Actually, it’s not just screen sharing that can cause trouble. There are numerous controls you can apply to participants in meetings, including blocking file sharing and private chat, kicking out disruptive users, and stopping troublemakers coming back.

Zoom has a dedicated article on Managing participants in a meeting.

4. Use random meeting IDs and set meeting passwords

We know lots of Zoom users who memorised their own meeting ID long ago and had fallen into the habit of using it for every meeting they held – even back-to-back meetings with different groups – because they knew they’d never need to look it up.
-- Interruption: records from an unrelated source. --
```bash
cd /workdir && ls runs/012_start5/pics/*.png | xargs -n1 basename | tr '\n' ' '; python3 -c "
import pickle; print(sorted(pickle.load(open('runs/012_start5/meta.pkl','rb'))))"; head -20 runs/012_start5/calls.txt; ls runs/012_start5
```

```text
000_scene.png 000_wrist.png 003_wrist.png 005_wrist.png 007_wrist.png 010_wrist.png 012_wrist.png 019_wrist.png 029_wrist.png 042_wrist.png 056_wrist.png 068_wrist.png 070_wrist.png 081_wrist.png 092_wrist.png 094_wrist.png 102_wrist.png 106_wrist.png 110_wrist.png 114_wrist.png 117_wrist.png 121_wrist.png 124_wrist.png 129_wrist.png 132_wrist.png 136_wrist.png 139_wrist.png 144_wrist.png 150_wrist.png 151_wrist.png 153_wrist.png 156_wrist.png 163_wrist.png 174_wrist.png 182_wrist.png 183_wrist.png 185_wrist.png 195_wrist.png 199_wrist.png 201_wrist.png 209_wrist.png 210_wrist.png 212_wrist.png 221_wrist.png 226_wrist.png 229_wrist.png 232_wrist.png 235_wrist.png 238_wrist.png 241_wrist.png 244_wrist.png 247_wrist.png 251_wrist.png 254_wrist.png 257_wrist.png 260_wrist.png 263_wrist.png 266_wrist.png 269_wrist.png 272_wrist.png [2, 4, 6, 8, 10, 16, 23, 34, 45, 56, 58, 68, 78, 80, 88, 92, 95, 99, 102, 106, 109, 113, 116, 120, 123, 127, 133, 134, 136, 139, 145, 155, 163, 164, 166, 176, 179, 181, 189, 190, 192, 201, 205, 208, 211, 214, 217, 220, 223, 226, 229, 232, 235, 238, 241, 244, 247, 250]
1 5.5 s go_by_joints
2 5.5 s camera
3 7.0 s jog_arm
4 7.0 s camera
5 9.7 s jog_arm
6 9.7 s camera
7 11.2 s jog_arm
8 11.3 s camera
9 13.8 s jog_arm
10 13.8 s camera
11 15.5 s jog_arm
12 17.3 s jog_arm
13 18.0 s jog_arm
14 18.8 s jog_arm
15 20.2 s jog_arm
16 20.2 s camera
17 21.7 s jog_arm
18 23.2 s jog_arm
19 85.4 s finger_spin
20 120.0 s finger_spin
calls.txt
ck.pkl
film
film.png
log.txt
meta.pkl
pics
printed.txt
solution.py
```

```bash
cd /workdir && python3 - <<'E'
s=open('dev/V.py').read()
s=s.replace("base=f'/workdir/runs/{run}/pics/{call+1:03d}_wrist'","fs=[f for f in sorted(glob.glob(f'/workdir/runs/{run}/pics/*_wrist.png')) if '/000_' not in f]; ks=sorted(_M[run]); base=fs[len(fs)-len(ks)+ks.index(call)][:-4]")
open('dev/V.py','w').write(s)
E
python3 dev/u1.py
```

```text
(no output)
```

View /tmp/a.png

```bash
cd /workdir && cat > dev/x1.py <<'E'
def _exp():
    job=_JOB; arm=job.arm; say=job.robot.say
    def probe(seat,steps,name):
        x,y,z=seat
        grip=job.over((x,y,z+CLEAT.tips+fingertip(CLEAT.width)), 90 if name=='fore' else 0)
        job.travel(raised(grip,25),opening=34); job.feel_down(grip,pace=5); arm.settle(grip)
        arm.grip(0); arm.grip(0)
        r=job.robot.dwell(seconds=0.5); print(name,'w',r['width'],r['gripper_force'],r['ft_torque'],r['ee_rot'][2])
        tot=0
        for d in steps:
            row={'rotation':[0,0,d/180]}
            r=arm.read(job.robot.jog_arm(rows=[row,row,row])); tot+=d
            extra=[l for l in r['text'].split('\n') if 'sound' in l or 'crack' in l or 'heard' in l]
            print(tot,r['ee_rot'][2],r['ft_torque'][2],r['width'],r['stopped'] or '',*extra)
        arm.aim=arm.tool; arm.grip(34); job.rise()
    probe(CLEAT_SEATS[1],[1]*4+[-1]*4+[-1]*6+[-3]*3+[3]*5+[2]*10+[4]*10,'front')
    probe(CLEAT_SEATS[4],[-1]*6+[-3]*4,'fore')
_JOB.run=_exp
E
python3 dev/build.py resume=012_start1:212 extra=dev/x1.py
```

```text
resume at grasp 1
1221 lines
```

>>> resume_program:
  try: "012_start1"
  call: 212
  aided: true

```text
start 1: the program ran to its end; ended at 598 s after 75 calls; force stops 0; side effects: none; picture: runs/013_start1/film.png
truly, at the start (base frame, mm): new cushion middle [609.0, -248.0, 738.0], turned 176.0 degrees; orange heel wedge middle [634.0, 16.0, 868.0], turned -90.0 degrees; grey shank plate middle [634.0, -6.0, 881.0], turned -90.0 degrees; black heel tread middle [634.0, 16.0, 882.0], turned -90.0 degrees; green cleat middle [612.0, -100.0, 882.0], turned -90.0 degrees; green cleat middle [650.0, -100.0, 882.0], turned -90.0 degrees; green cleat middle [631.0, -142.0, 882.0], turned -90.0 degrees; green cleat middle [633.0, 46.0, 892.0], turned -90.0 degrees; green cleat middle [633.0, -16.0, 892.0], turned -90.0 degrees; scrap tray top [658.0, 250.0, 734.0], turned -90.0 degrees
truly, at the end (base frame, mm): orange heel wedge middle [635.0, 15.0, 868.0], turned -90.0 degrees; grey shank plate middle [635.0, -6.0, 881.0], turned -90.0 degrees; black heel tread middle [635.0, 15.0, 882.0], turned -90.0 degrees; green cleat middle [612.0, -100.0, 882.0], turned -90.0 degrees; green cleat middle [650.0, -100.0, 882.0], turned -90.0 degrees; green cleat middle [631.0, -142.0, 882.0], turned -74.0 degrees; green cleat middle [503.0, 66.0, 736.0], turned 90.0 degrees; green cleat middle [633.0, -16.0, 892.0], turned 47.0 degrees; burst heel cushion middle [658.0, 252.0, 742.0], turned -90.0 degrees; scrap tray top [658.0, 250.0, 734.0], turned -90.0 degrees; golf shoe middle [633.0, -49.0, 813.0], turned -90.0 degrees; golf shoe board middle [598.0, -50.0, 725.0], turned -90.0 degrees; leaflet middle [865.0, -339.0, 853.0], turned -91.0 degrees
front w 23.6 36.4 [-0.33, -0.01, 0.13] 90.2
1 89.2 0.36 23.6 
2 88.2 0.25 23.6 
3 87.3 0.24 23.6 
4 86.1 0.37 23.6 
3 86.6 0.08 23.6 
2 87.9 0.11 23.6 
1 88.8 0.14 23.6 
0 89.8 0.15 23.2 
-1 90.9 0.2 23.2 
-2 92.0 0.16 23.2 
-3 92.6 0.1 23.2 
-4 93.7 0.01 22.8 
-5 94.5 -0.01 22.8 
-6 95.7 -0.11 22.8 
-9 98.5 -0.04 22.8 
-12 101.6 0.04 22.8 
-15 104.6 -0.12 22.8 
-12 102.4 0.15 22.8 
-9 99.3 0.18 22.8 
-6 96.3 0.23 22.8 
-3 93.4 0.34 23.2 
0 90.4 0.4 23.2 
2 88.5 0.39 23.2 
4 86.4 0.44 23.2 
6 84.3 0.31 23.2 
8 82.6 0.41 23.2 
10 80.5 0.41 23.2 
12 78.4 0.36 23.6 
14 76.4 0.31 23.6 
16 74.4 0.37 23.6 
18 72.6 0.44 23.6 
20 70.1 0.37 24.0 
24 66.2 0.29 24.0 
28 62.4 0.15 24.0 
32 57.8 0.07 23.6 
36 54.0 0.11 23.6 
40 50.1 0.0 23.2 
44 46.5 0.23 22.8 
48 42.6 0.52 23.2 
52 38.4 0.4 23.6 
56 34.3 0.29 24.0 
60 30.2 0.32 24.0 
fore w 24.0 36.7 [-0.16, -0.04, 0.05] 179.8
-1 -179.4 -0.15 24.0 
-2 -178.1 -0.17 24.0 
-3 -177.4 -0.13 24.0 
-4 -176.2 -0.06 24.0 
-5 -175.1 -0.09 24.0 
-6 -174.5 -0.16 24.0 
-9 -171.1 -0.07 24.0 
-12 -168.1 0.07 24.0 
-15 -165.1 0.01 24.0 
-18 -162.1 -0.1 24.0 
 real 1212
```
But that convenience is handy for crooks, too, because they already have a list of known IDs that they can try automatically in the hope of wandering in where they aren’t supposed to be.

We recommend using a randomly generated meeting ID, and setting a password on any meeting that is not explicitly open to all. You can send the web link by one means, e.g. in an email or invitation request, and the password by another means, e.g. in an instant message just before the meeting starts. (You can also lock meetings once they start to avoid gaining unwanted visitors after you’ve started concentrating on the meeting itself.)

Zoom has a dedicated article on Meeting and webinar passwords.

5. Make some rules of etiquette and stick to them.

Etiquette may sound like a strange bedfellow for cybersecurity, and perhaps it is.

But respect for privacy, a sense of trust, and a feeling of social and business comfort are also important parts of a working life that’s now dominated by online meetings.

If you’re expected or you need to use video, pay attention to your appearance and the lighting. (In very blunt terms: try to avoid being a pain to watch.) Remember to use the mute button when you can.

And most importantly – especially if there are company outsiders in the meeting – be very clear up front if you will be recording the meeting, even if you are in a jurisdiction that does not require you to declare it. And make it clear if they are any restrictions, albeit informal ones, about what the participants are allowed to do with the information they learn in the meeting.

Etiquette isn’t about keeping the bad guys out. But respectful rules of engagement for remote meetings help to make it easy for everyone in the meeting to keep the good stuff in.